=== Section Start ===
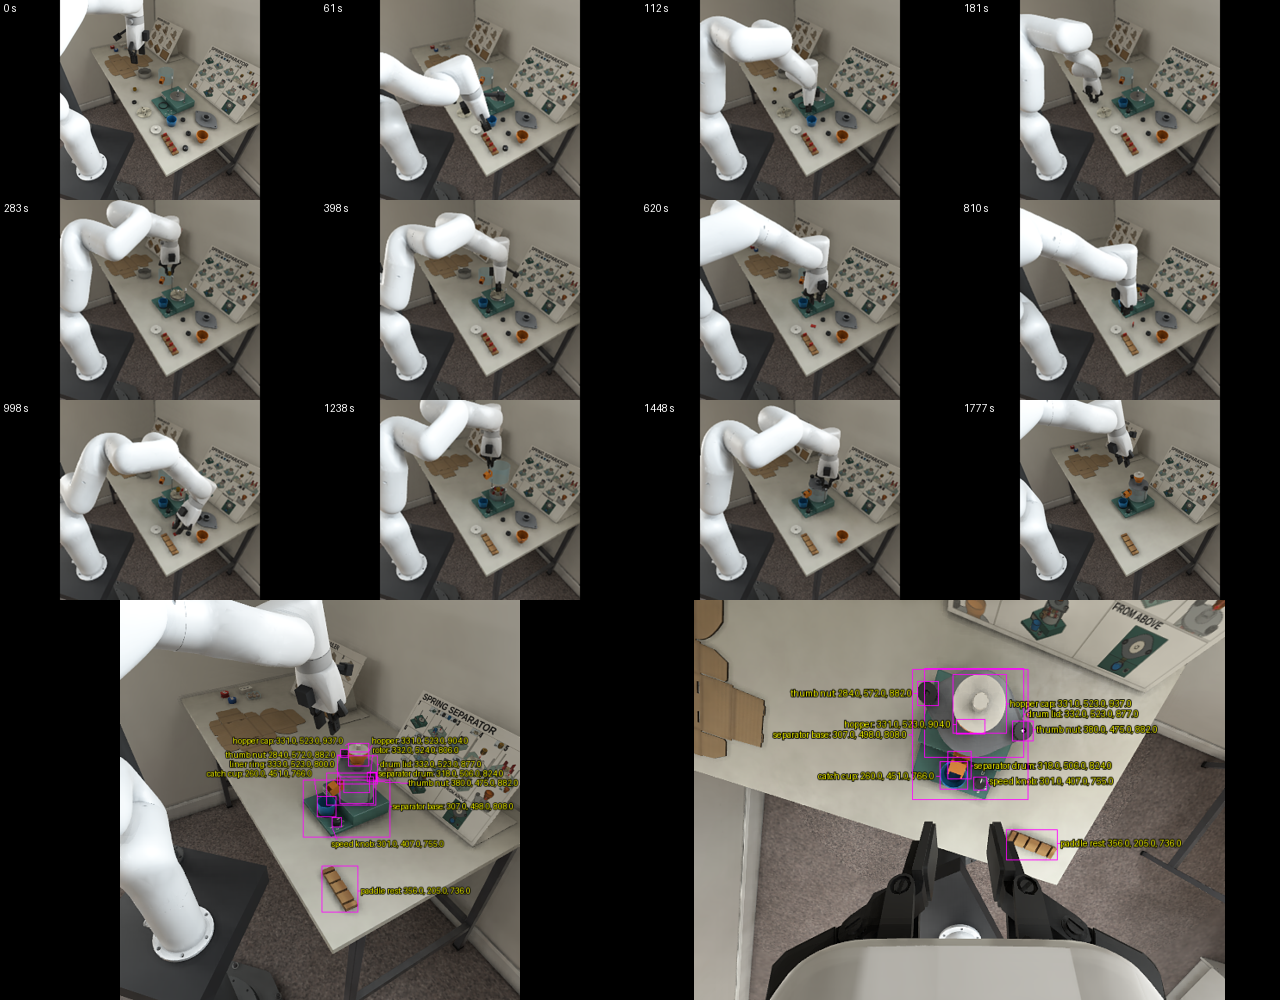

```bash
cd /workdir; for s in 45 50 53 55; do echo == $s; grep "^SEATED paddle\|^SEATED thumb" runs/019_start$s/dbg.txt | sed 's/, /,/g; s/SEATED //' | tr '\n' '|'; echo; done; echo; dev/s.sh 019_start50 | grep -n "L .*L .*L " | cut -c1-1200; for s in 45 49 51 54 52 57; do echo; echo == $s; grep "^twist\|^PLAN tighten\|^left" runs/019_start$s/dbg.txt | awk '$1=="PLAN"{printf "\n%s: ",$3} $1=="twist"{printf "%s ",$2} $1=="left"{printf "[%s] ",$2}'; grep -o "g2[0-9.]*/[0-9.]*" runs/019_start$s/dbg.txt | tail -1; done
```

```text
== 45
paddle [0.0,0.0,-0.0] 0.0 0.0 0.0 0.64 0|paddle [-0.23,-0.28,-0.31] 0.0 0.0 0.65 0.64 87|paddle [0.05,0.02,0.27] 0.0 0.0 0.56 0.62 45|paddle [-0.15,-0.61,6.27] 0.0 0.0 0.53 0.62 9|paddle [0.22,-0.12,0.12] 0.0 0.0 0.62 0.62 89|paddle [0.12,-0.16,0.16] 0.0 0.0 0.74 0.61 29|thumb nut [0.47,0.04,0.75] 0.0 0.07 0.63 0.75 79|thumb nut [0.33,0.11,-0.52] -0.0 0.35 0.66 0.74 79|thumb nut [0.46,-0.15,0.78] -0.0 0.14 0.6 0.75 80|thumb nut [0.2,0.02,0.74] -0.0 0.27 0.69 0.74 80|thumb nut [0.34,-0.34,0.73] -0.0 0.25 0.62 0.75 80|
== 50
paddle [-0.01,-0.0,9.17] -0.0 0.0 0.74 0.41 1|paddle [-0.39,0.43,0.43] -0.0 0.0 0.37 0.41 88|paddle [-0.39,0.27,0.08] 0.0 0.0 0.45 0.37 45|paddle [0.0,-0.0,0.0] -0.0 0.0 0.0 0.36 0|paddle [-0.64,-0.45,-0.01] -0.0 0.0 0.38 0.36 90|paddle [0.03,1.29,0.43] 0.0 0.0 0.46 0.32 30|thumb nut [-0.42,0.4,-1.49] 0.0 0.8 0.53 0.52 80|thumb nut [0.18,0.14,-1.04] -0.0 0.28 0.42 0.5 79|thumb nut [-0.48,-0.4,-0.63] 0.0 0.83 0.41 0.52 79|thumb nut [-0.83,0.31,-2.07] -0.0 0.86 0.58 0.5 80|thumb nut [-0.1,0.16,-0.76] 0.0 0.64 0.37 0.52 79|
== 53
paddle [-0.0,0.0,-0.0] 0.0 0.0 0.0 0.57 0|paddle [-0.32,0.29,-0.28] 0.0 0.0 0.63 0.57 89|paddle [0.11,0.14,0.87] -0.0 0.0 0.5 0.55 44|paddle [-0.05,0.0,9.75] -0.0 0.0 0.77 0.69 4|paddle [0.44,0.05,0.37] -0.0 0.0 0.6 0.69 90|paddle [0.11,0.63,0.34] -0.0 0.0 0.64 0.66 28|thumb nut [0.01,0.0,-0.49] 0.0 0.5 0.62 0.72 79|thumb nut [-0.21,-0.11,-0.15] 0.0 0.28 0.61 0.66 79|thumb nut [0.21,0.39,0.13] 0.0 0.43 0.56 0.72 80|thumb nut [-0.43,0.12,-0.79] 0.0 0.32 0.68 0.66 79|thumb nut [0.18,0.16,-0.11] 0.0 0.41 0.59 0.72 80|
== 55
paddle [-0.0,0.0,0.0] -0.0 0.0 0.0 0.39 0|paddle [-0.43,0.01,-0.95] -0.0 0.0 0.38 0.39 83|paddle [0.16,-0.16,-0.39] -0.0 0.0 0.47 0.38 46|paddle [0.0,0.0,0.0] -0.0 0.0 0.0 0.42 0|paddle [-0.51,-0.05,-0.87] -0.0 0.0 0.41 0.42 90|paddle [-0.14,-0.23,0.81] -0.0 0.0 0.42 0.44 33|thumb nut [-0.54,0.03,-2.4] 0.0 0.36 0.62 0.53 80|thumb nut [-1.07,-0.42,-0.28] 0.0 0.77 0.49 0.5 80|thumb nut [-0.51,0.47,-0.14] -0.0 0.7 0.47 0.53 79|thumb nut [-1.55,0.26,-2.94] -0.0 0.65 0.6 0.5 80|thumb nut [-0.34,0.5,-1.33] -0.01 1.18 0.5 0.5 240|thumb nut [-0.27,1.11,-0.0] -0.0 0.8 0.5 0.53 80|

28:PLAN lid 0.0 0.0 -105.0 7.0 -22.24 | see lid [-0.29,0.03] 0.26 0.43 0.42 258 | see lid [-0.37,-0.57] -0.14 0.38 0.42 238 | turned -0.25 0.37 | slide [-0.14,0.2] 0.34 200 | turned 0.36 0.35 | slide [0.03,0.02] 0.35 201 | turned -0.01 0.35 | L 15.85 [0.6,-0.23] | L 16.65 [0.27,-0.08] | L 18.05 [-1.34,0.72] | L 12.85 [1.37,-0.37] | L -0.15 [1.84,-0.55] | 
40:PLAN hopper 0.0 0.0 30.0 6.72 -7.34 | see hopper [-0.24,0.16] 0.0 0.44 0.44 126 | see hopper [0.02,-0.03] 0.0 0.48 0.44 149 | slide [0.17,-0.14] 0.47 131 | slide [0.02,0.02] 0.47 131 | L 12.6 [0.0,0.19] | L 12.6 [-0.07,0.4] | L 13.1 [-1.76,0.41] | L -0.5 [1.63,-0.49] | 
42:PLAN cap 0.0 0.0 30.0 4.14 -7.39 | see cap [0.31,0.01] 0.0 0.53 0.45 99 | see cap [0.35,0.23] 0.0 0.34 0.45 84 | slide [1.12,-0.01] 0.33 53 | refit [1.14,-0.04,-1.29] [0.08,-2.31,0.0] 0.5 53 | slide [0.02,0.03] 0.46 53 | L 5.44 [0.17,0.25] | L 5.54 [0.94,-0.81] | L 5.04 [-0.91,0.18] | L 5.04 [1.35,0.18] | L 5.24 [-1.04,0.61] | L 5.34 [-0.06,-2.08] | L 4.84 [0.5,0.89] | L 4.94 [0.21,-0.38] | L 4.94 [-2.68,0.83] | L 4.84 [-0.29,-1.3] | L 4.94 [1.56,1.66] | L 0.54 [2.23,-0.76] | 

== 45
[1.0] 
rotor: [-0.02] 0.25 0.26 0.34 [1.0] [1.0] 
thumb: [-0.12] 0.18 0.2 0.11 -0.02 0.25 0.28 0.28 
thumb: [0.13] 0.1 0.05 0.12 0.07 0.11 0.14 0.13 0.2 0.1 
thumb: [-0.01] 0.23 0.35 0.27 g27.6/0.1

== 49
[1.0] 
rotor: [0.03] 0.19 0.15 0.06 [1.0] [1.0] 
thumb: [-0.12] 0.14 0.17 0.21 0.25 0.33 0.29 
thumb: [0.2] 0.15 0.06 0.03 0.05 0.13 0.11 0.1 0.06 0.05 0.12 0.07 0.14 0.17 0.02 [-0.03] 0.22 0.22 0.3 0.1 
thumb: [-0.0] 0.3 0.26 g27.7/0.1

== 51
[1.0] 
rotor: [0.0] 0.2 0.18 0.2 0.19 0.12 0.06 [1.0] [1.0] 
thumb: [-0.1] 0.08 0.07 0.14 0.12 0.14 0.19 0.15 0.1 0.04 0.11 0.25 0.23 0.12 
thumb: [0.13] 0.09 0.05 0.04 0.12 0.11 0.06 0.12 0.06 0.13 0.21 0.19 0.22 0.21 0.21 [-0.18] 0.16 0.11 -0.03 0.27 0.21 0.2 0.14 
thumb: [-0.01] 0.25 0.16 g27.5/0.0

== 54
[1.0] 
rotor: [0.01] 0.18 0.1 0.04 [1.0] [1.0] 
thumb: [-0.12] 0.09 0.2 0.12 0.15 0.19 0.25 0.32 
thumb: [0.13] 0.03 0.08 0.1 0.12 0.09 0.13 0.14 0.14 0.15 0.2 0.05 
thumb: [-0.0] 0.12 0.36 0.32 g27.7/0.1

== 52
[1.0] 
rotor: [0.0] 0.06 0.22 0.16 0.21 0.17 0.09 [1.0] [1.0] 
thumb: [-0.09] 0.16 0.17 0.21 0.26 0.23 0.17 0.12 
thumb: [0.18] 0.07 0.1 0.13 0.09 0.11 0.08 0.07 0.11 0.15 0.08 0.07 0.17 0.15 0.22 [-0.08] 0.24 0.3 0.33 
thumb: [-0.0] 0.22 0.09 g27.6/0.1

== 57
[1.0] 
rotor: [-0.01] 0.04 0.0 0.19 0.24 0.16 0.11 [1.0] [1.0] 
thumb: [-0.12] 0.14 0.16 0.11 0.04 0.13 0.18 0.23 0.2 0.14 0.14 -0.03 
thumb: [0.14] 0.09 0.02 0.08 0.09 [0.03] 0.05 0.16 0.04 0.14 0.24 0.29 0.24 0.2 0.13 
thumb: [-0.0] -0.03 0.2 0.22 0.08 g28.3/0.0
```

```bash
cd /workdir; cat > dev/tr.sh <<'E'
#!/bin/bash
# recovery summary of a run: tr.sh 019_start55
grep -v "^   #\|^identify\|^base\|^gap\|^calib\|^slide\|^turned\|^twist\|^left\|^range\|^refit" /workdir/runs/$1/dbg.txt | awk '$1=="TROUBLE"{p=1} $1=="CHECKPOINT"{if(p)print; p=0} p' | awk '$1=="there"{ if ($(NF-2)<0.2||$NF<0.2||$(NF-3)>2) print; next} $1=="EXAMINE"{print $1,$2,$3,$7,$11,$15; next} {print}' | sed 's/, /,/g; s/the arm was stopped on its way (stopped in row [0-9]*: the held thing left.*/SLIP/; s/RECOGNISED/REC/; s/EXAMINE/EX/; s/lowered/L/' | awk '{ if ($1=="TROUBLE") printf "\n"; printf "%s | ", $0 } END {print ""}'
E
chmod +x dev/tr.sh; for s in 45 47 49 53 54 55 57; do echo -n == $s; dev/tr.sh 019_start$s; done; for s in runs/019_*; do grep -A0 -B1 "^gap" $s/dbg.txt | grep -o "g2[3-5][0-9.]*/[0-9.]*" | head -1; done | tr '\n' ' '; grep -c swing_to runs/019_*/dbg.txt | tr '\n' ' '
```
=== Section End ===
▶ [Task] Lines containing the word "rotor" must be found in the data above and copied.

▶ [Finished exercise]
rotor: [-0.02] 0.25 0.26 0.34 [1.0] [1.0] 
rotor: [0.03] 0.19 0.15 0.06 [1.0] [1.0] 
rotor: [0.0] 0.2 0.18 0.2 0.19 0.12 0.06 [1.0] [1.0] 
rotor: [0.01] 0.18 0.1 0.04 [1.0] [1.0] 
rotor: [0.0] 0.06 0.22 0.16 0.21 0.17 0.09 [1.0] [1.0] 
rotor: [-0.01] 0.04 0.0 0.19 0.24 0.16 0.11 [1.0] [1.0] 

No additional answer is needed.